Let’s assume our software is deployed in a few environments, e.g., “QA,” “staging,” and “production.”
What are the pitfalls of NodeJS configuration management?
It’s very common to have config-qa.json, config-staging.json, and config-prod.json in the repository, but we recommend avoiding this approach.
The cons are the following:
1. Access control. Not all developers who have access to the code need to have access to production. Further, such code cannot be published as open source due to the presence of the configs in the repository with parameters for accessing your infrastructure.
2. The set of environments can be expanded: various dev-boxes, local environments, and so on. It will be hard to maintain. You will constantly have to add new files to the repository and maintain many copies of the configs.
3. By creating builds in the form of Docker containers, they will be tied to the environment, and this violates the main idea of using Docker builds. It would be better to test the build for QA and then roll out the same build in prod and not build a new one. Building a new one increases the risk of a different configuration (for example, one of the dependent packages has been updated).
“12 factors” and why it’s not enough
According to the Twelve-factor methodology, the configuration should be passed in the environment variables (https://12factor.net/ru/config).
Holding the configuration data in the env variables is pretty flexible. You can run your app in a Docker container, on your host machine, or in the Lambda environment. Furthermore, you could reuse the same source code and images in all environments.
But at the same time, passing environment variables when starting a process is not very convenient. There is a popular library (dotenv) that allows you to save environment variables in the .env file, but you should not commit this file to the repository. Usually, in the repository, you keep a file with an example configuration (for example, “.env.sample,” which you need to copy to the .env file if you deploy without Docker). You can use dotenv-defaults, a library that allows you to have a default .env.defaults file that you have already committed to the repository.

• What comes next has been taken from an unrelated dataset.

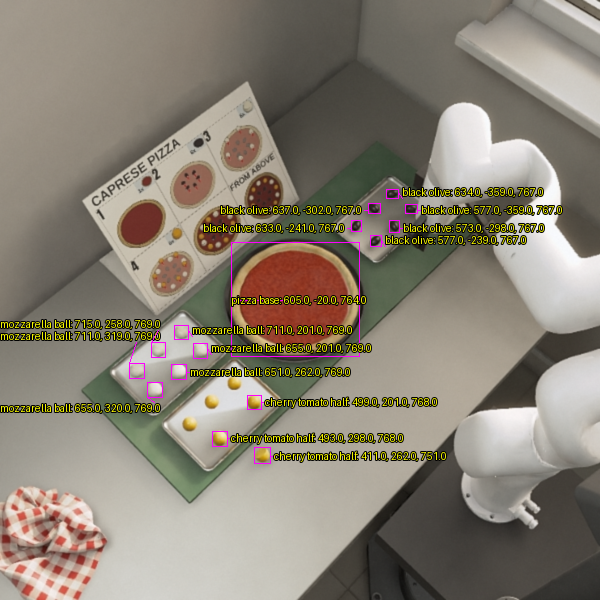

But in reality, this is not enough. You will have rather complex configs with nested structure, and you often don’t want to define all the values in the environment variables. There are too many of them, and not all of them change depending on the environment (for example, the link to your product’s Twitter account should be in the config, but it makes no sense to pass it in environment variables). If you are familiar with Ansible, you know that you can have a config template and substitute variables in it depending on the environment and build the final config, but remember that you cannot pack this config into a build. In this regard, we store the config template in the repository and template it with environment variables. And if there are many options in the config, then it makes sense to automatically validate it after templating. It will greatly improve the life of the developers.
How do we do Node.js app configuration management?
We’ve created libraryconfme in order to solve the problem of managing configs (We also use it in our Node.js start app that is available as an open source project on Github: (https://github.com/WebbyLab/webbylab-starter-app-for-nodejs)
It’s a small library, but it solves all the problems described above; it is a small wrapper around dotenv-defaults and LIVR (for validation)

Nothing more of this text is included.